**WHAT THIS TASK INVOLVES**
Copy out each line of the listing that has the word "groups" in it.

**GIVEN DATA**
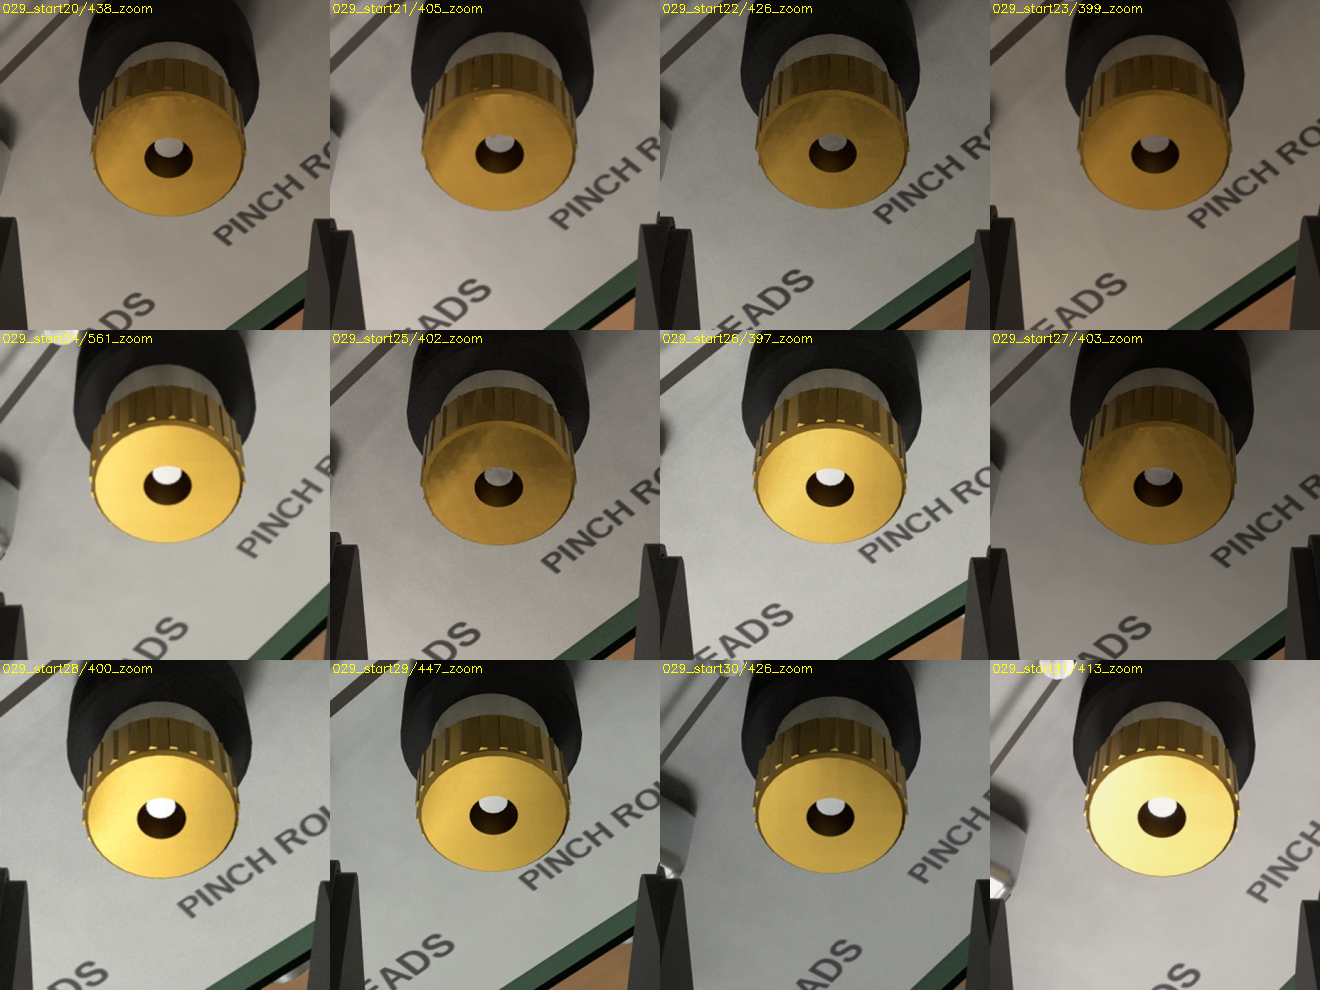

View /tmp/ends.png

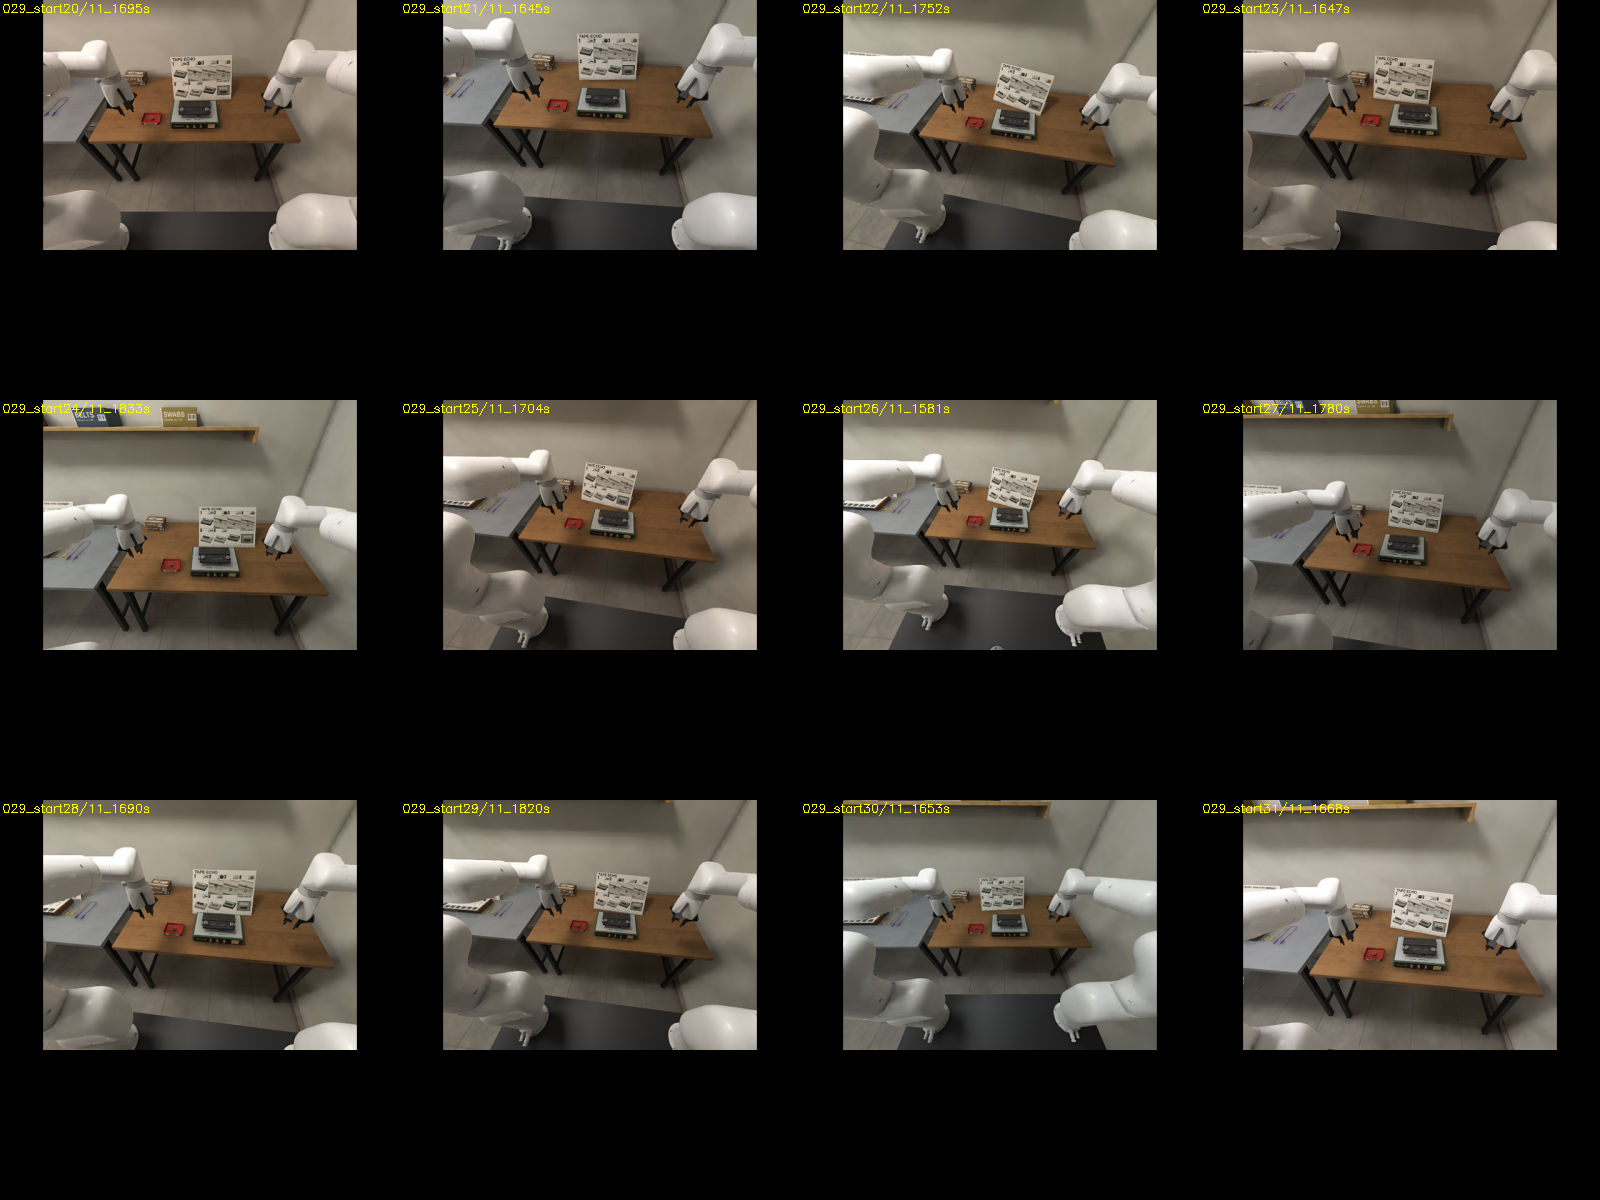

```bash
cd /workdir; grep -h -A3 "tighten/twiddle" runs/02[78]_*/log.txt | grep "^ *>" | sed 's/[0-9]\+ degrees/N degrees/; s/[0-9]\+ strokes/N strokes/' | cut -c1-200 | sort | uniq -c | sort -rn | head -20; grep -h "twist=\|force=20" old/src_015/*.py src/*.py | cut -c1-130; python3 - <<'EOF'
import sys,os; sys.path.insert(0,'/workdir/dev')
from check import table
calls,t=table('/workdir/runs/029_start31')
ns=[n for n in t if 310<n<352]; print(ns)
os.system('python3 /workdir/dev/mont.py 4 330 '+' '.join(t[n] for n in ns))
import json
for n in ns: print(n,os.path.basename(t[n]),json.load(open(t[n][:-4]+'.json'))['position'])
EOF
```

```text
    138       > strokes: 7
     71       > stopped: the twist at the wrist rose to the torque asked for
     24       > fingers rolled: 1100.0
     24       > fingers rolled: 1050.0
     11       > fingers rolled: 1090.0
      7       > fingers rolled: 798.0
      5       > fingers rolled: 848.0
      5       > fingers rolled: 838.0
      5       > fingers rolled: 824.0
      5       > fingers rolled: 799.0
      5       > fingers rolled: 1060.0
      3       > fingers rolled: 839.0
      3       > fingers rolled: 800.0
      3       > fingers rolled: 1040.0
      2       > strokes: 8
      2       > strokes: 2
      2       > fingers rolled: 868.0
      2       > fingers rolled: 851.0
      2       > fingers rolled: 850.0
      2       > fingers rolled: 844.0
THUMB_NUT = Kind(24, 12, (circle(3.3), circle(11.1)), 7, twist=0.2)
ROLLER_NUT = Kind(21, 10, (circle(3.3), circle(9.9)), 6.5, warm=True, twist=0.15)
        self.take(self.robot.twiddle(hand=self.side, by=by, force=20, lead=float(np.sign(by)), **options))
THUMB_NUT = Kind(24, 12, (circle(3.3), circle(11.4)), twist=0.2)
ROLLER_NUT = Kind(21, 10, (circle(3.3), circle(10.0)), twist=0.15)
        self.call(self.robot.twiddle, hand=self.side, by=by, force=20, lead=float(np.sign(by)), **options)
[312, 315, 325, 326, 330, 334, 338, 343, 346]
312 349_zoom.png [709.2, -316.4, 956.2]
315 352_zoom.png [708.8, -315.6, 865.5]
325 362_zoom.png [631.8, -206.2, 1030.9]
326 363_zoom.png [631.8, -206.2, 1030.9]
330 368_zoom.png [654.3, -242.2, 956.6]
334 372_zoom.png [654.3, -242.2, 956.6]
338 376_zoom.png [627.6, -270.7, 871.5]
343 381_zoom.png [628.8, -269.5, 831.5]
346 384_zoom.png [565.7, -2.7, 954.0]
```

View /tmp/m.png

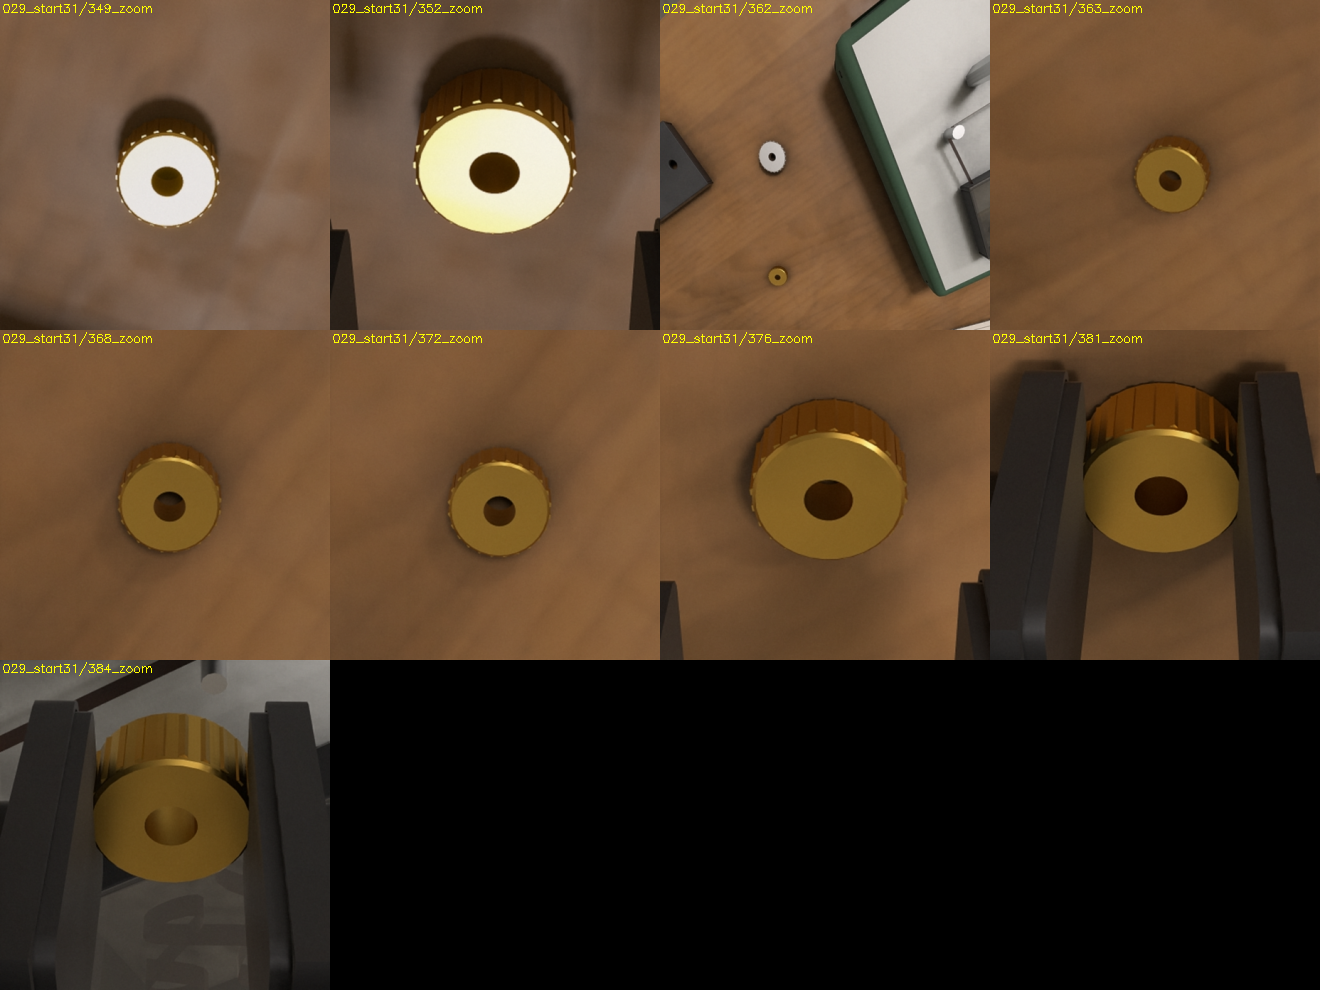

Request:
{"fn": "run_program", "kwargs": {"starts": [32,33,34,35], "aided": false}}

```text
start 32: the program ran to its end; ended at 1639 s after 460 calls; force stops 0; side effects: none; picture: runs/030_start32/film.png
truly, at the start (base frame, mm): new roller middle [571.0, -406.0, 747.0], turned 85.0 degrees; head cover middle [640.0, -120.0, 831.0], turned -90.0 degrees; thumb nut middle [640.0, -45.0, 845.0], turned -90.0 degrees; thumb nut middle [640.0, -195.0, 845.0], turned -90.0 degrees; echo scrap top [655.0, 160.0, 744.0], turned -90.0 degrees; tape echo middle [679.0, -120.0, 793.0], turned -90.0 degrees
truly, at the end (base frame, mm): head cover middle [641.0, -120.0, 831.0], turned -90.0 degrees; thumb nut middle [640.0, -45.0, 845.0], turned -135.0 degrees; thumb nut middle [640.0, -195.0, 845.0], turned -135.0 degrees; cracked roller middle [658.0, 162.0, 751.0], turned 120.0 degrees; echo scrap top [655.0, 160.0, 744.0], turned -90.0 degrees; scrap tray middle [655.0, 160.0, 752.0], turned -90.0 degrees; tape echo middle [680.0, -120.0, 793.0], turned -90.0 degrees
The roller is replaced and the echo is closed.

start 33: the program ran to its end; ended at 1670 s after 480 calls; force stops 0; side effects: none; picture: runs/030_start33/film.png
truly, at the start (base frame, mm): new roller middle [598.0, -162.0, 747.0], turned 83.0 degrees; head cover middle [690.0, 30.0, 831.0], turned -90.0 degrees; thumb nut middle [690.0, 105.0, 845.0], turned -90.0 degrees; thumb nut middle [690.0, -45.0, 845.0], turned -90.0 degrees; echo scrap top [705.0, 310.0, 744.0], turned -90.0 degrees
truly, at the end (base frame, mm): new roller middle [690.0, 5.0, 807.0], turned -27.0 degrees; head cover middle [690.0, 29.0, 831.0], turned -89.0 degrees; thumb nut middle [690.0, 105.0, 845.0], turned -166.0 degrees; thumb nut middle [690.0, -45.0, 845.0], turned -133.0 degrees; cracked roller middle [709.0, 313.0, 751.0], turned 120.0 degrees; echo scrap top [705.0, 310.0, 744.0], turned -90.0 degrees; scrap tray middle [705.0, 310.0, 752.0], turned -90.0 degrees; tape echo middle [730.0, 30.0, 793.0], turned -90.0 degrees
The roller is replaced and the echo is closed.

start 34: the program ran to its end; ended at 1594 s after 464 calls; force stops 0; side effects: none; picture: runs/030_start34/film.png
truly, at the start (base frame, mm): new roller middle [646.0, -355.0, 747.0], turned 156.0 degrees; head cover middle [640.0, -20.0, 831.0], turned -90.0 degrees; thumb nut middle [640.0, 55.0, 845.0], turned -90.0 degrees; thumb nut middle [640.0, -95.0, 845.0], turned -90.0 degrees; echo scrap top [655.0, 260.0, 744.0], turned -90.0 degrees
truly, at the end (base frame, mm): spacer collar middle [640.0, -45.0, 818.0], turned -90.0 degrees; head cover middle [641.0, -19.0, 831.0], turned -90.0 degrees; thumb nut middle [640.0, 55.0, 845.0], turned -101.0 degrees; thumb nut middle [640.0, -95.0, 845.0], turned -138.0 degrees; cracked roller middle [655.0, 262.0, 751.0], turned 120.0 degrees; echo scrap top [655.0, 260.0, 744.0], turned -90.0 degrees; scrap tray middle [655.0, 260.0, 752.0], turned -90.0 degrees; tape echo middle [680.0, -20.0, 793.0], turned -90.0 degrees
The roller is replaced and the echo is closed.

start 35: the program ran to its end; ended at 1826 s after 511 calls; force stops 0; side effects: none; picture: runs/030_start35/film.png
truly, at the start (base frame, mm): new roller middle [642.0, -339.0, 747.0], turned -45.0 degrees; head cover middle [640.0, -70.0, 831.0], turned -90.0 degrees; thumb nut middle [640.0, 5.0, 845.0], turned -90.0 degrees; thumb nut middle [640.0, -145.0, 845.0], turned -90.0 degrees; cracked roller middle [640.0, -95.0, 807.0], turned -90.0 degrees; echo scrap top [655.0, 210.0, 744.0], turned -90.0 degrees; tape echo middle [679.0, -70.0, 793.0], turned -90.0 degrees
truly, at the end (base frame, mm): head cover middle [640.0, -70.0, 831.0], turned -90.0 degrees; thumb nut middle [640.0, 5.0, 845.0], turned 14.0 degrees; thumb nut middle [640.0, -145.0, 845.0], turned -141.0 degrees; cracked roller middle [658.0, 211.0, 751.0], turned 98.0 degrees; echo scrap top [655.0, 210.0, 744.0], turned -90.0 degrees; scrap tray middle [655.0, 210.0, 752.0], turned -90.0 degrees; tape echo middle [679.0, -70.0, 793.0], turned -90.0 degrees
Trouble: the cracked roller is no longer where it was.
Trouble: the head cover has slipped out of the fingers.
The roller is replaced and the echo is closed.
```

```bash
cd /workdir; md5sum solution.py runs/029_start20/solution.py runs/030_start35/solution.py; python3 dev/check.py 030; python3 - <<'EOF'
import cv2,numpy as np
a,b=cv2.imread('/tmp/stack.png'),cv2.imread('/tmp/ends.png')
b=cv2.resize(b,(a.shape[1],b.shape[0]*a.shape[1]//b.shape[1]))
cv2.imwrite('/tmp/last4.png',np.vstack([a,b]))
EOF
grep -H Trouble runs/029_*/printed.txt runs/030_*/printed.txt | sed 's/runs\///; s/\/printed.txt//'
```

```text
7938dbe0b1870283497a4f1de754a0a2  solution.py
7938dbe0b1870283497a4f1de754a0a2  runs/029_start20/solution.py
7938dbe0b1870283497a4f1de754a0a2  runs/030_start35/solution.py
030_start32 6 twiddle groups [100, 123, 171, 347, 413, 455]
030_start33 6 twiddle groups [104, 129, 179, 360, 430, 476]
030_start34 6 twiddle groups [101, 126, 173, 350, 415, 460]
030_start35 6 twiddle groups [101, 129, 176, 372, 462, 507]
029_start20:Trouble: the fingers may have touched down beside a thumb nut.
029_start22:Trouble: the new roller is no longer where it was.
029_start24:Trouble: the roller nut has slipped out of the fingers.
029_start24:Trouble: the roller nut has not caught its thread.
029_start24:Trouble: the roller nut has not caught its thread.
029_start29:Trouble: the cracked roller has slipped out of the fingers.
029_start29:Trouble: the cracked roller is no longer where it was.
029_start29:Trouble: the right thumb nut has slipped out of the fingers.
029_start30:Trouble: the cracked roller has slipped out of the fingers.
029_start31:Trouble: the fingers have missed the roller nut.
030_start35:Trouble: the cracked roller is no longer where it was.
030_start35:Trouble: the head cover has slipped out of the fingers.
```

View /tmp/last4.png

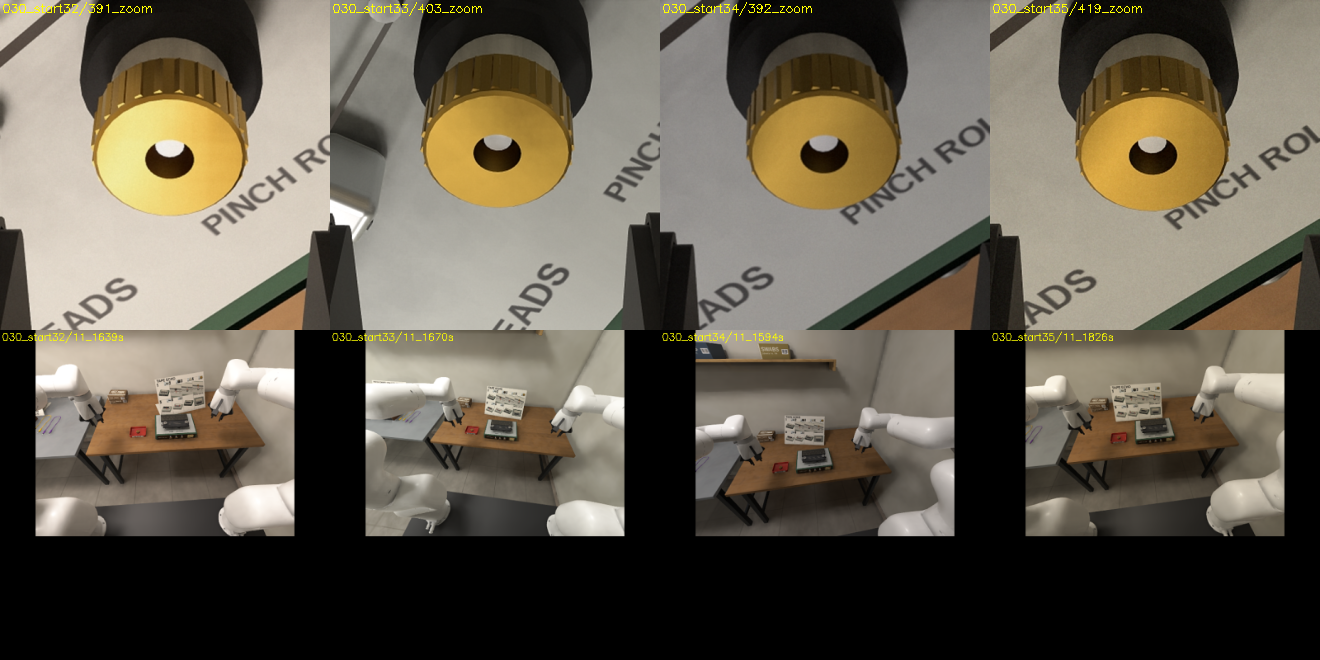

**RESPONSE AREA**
030_start32 6 twiddle groups [100, 123, 171, 347, 413, 455]
030_start33 6 twiddle groups [104, 129, 179, 360, 430, 476]
030_start34 6 twiddle groups [101, 126, 173, 350, 415, 460]
030_start35 6 twiddle groups [101, 129, 176, 372, 462, 507]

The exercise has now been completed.